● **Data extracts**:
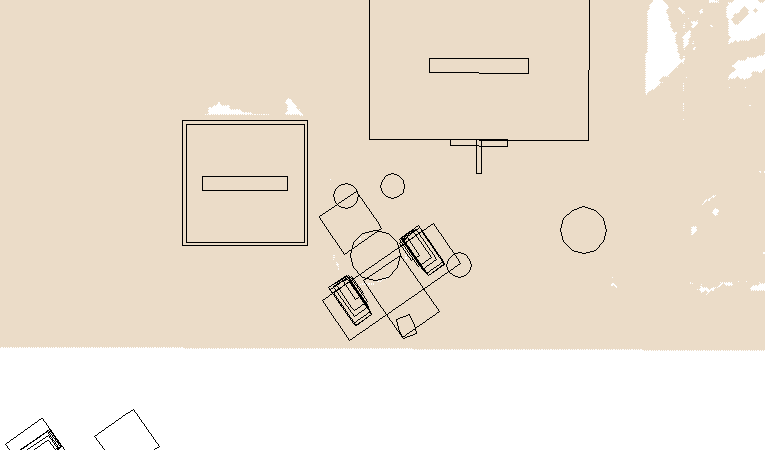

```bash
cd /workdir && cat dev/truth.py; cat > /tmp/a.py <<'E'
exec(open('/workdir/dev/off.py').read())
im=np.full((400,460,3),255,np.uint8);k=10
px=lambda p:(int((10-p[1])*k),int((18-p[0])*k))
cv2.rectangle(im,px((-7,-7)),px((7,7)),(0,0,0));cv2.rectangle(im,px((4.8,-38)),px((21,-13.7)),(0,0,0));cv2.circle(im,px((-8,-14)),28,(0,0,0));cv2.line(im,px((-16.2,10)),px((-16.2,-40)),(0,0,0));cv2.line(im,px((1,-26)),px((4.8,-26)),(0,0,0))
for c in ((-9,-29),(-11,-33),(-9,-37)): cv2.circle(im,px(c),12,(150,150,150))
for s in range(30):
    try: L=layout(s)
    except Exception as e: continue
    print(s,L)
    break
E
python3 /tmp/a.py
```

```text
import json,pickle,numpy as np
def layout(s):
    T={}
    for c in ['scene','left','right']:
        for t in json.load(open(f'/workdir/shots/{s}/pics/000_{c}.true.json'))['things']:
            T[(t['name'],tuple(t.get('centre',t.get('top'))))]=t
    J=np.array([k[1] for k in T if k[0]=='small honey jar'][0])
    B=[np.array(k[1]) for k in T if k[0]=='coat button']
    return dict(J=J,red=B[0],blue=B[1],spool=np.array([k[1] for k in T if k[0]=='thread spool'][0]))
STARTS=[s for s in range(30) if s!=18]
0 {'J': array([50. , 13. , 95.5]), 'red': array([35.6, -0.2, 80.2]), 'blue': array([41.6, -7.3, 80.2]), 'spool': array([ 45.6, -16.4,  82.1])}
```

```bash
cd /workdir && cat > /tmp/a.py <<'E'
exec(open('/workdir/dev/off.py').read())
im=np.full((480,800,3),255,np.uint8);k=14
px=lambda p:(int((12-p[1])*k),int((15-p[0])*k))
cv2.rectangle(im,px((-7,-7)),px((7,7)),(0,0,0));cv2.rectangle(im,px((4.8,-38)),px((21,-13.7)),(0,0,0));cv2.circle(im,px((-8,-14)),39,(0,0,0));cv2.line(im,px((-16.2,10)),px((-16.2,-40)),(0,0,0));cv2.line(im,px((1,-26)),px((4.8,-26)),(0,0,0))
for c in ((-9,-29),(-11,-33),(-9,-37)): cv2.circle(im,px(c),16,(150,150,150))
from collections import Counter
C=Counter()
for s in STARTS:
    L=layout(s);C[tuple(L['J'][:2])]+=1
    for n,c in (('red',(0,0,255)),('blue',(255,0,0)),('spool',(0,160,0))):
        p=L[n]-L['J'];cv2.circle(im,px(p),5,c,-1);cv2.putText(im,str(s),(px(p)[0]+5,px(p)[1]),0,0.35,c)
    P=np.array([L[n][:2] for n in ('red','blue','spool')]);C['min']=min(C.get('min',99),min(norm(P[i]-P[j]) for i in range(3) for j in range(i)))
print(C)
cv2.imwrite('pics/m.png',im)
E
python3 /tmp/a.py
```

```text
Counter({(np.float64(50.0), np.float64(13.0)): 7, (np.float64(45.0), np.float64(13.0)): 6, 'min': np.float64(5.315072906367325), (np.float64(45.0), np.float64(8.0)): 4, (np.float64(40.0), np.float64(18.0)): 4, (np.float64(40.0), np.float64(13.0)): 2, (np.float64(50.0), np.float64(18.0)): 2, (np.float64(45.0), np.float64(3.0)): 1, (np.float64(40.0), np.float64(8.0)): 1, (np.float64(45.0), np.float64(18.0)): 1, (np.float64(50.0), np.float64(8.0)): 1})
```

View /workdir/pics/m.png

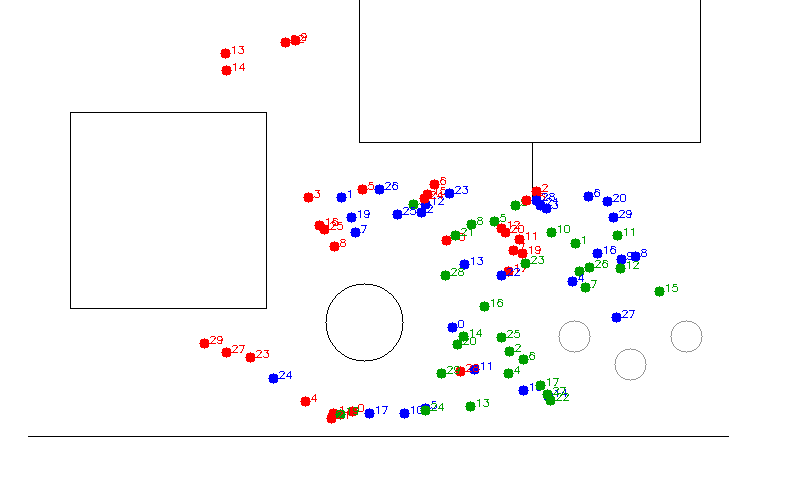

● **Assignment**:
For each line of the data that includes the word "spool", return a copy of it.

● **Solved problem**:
    return dict(J=J,red=B[0],blue=B[1],spool=np.array([k[1] for k in T if k[0]=='thread spool'][0]))
0 {'J': array([50. , 13. , 95.5]), 'red': array([35.6, -0.2, 80.2]), 'blue': array([41.6, -7.3, 80.2]), 'spool': array([ 45.6, -16.4,  82.1])}
    for n,c in (('red',(0,0,255)),('blue',(255,0,0)),('spool',(0,160,0))):
    P=np.array([L[n][:2] for n in ('red','blue','spool')]);C['min']=min(C.get('min',99),min(norm(P[i]-P[j]) for i in range(3) for j in range(i)))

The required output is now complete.